Thursday, February 21, 2019

NYPSC Approves 5.2% Ginna Rate Surcharge

By William Opalka

The New York Public Service Commission on Thursday approved a temporary 5.2% rate surcharge on delivery charges for Rochester-area electric customers, while a final agreement to keep the R.E. Ginna nuclear plant operating is hammered out.

The commission approved the surcharge, effective Sept. 1, to prevent “rate shock” while the final price tag for a reliability support services agreement is negotiated between Rochester Gas & Electric and Constellation Energy Nuclear Group, the plant’s owner (14-E-0270).

The Rochester utility had sought the surcharge to avoid rate compression once the RSSA is approved. (See FERC Rejects Ginna Jurisdiction Challenge.)

Industrial customers, environmentalists and consumer advocates had opposed the surcharge, arguing that the need for an increase was hypothetical until the RSSA is finalized.

The PSC, which had ordered the agreement to keep the plant operating until transmission alternatives are built, rejected requests to wait until the final costs were determined.

“If the commission does nothing, the costs associated with the RSSA, if later approved, could build to … being more than a 20% increase,” said Doris Stout, director of accounting at the PSC.

PSC staff estimated the rate increase would be about 10.4% if collection was delayed until January. RG&E estimates that its deferred collection will reach approximately $39.3 million from the effective date of the RSSA through the end of this month and will continue to grow, with interest.

RG&E has a balance of about $155 million in rate credits, which opponents of the rate surcharge want to use. Stout said using too many of these credits would adversely affect RG&E’s credit. PSC staff recommended, and the commission approved, that customer credits would be used to make up the difference between the amount collected from the surcharge and the cost of the RSSA.

The 5.2% rate was chosen in part because it matches estimates of the first-year revenue requirement for the Ginna Retirement Transmission Alternative, a project that would eliminate transmission constraints preventing the delivery of more generation into the Rochester area. PSC staff estimate the project will cost almost $140 million, with an in-service date of May 2017.

“I think what the staff has proposed here today is an elegant solution to a difficult problem,” Commission Chair Audrey Zibelman said at the meeting, citing the need to avoid rate compression while preserving the RG&E’s financial stability.

“I thought it made a huge amount of sense to say let’s set the level of the surcharge at the expected level of the transmission replacement because that’s a cost we know will be a long-term cost for the company to incur,” she added later.

Stout noted that requests for temporary rate increases are rare, saying the last she recalls was in 1996 for Niagara Mohawk.

“Although the scope and nature of RG&E’s ultimate liability to Ginna is uncertain, given that the RSSA may not be approved in its current form or at all, the reasonable costs of the reliability service obligation that was imposed upon Ginna in November ultimately must be recovered in some fashion,” the commission wrote. “An important element of just and reasonable rates is price stability and the avoidance of rate shock to consumers from sudden, significant increases.”
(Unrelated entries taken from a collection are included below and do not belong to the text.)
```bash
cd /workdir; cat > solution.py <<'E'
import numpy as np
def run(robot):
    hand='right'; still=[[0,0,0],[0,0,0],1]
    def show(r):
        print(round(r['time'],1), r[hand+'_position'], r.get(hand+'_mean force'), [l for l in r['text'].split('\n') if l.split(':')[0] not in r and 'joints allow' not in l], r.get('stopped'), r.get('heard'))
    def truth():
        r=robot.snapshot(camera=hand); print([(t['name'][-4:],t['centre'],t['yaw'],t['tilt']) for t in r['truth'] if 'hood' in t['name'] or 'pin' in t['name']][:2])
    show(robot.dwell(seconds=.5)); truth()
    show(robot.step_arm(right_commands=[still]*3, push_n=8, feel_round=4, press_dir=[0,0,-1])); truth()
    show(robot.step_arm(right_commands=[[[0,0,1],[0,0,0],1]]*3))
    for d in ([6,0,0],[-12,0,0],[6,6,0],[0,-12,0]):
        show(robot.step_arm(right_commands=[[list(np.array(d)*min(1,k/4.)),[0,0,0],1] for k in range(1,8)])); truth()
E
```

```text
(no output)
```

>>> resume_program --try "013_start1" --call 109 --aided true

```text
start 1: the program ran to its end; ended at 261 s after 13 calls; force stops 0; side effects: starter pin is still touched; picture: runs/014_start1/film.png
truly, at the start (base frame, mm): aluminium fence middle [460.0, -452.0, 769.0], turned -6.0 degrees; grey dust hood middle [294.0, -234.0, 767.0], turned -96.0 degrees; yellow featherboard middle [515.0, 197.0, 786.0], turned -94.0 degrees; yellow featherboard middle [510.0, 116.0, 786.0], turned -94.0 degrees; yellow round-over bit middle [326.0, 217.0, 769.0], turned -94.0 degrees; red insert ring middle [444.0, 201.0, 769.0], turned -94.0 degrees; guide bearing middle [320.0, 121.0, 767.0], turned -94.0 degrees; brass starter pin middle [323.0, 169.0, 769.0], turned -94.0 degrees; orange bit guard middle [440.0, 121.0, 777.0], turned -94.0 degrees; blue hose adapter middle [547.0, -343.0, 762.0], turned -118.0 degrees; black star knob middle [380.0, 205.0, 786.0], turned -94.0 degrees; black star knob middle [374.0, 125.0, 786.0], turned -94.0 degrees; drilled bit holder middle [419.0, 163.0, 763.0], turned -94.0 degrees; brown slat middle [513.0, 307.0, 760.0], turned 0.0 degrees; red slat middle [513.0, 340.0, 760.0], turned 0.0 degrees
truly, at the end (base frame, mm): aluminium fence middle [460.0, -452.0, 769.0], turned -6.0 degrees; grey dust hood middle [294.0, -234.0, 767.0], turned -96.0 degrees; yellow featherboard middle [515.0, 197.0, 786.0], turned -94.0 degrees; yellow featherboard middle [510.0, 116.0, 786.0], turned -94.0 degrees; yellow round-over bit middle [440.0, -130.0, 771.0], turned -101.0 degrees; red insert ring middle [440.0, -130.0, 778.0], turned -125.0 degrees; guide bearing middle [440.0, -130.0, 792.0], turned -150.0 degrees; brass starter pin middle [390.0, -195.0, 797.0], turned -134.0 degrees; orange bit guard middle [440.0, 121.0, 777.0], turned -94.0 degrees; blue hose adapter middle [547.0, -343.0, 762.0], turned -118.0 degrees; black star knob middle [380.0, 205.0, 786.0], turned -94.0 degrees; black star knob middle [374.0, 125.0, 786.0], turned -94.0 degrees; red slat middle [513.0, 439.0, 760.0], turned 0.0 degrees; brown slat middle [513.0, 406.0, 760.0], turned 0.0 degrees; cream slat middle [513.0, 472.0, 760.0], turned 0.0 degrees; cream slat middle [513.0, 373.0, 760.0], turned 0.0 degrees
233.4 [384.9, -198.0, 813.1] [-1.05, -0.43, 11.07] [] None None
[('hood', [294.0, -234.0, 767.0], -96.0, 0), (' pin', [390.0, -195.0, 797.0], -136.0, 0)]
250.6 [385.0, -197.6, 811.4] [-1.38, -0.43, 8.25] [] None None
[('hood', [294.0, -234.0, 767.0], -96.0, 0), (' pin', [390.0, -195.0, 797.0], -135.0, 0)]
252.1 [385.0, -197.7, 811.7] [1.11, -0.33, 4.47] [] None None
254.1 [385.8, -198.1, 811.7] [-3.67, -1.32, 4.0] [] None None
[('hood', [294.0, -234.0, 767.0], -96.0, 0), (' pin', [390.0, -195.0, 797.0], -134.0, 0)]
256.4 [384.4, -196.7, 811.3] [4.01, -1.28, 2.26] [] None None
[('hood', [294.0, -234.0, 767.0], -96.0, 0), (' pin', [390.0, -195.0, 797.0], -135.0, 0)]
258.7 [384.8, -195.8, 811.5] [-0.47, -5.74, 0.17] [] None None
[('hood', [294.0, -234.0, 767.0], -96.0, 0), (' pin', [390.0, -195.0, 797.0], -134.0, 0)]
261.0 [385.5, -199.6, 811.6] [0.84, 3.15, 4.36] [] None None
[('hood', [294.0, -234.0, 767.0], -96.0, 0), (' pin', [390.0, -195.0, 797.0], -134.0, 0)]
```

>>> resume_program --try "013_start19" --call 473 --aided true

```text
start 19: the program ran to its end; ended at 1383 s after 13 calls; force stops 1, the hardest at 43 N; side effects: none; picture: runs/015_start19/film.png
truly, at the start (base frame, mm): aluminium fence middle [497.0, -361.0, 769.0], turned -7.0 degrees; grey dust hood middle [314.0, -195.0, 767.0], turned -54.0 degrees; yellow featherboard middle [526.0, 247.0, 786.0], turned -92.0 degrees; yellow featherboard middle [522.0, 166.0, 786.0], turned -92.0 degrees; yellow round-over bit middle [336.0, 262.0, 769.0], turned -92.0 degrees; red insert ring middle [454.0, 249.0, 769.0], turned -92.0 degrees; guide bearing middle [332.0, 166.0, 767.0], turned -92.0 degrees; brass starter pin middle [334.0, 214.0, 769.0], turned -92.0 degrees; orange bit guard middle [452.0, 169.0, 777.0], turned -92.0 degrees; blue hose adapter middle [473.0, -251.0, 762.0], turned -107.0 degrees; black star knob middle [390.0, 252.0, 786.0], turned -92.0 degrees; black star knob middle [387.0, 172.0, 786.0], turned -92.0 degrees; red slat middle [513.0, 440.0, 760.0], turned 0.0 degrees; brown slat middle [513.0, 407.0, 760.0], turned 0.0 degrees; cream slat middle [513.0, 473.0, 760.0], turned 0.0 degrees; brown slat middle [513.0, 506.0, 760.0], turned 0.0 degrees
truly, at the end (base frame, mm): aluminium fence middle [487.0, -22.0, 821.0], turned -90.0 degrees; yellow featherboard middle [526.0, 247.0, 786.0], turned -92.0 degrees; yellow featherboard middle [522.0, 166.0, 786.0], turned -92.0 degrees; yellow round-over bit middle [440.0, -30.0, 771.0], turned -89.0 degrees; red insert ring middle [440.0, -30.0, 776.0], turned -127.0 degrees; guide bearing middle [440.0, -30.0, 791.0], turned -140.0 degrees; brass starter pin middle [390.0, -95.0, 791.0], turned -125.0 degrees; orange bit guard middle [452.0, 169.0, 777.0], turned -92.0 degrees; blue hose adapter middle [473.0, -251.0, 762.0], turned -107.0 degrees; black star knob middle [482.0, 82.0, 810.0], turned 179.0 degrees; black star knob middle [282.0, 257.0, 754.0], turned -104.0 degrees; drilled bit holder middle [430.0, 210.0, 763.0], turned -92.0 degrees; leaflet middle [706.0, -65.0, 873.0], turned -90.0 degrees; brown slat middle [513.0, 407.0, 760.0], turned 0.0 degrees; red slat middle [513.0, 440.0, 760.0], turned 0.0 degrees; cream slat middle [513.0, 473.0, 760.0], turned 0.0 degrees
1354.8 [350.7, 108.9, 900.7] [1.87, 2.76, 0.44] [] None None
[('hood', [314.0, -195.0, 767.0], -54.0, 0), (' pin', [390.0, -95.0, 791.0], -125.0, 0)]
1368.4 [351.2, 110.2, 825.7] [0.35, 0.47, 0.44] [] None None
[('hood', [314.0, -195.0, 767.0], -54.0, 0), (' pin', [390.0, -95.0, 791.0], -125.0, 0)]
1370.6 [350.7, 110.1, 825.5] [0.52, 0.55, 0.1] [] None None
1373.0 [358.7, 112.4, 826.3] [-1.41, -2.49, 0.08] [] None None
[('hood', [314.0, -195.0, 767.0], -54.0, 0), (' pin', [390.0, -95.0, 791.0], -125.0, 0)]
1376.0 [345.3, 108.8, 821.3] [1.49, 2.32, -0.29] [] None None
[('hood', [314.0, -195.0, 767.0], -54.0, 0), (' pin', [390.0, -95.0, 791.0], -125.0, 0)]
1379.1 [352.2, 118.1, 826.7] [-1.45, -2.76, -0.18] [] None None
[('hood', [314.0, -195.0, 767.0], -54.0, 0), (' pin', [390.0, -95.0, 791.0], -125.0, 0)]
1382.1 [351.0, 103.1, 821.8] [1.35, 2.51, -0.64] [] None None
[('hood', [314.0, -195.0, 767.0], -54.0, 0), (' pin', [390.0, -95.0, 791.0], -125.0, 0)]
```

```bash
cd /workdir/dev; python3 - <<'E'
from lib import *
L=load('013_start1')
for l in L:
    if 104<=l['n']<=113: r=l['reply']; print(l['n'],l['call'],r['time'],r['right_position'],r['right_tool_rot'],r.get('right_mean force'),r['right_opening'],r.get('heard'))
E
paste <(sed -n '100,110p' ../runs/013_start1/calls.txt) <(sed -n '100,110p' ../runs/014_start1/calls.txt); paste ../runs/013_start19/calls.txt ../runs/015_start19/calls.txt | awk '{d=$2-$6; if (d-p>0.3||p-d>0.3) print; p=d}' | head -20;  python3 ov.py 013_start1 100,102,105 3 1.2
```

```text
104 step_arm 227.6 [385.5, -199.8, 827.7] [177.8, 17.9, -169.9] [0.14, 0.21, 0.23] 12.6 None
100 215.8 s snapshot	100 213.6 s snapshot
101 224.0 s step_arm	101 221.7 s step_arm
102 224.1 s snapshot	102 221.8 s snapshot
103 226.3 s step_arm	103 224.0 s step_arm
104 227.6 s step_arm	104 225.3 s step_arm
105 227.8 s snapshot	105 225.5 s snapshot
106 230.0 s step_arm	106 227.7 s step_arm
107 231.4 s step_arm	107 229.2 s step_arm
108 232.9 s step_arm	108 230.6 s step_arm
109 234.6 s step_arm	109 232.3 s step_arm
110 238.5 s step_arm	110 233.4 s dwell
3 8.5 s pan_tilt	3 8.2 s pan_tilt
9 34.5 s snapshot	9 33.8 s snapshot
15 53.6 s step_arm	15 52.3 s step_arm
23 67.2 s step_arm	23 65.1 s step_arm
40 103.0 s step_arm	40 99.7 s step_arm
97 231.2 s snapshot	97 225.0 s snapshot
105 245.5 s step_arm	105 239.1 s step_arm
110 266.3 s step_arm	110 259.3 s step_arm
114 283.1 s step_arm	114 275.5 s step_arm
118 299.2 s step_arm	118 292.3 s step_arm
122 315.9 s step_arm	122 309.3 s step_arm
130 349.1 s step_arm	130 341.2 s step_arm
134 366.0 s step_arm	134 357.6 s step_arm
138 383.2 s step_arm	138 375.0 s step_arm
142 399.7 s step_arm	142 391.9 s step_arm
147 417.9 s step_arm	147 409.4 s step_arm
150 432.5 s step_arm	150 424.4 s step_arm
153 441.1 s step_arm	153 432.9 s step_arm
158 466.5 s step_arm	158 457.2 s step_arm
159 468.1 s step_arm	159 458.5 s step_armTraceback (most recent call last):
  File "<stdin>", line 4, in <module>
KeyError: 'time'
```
The agreement, set to be retroactive to April 1 once approved, would cost about $175 million a year and be effective through late 2018. Constellation said it wants to retire Ginna, which it says it lost more than $150 million between 2011 and 2013.

Ginna Negotiators File Extension

Negotiators for Exelon and RG&E have asked for a second extension as they try to hammer out an agreement to keep the plant operating.

“We will be seeking another short-term extension to allow for continued negotiations. Exelon remains committed to working with RG&E and a number of stakeholders to reach an agreement that will allow Ginna to continue providing safe, reliable energy to the region,” Exelon spokeswoman Maria Hudson said.

Under the terms of the RSSA, Exelon could have ended negotiations and closed the plant this month. The companies had asked on July 31 for an extension that expired Monday.

The companies reported ongoing good-faith negotiations for the RSSA to resolve rate issues before the PSC and FERC. (See FERC Rejects Ginna Rates, Orders Settlement Proceeding.)

Rehearing Sought on ‘Price Suppression’

Meanwhile, a New York power plant owner asked FERC on Wednesday to rehear its complaint that the Ginna agreement is suppressing capacity market prices (ER15-1047).

TC Ravenswood said FERC erred in ruling that the effects on capacity prices were outside its review of the RSSA. (See FERC Rejects Ginna Jurisdiction Challenge.)

The company said Federal Power Act Section 205 gives FERC jurisdiction over the “price-suppressive” effects of the RSSA and that the commission misunderstood the company’s reasoning.

“The commission should grant rehearing because its failure to consider whether the RSSA is just and reasonable in light of the effect it will have on the rates the NYISO pays to suppliers in NYISO’s capacity market is in violation of the commission’s statutory duty, in contradiction of prior commission orders and judicial precedent, and is arbitrary, capricious and not based on substantial evidence,” the petition states.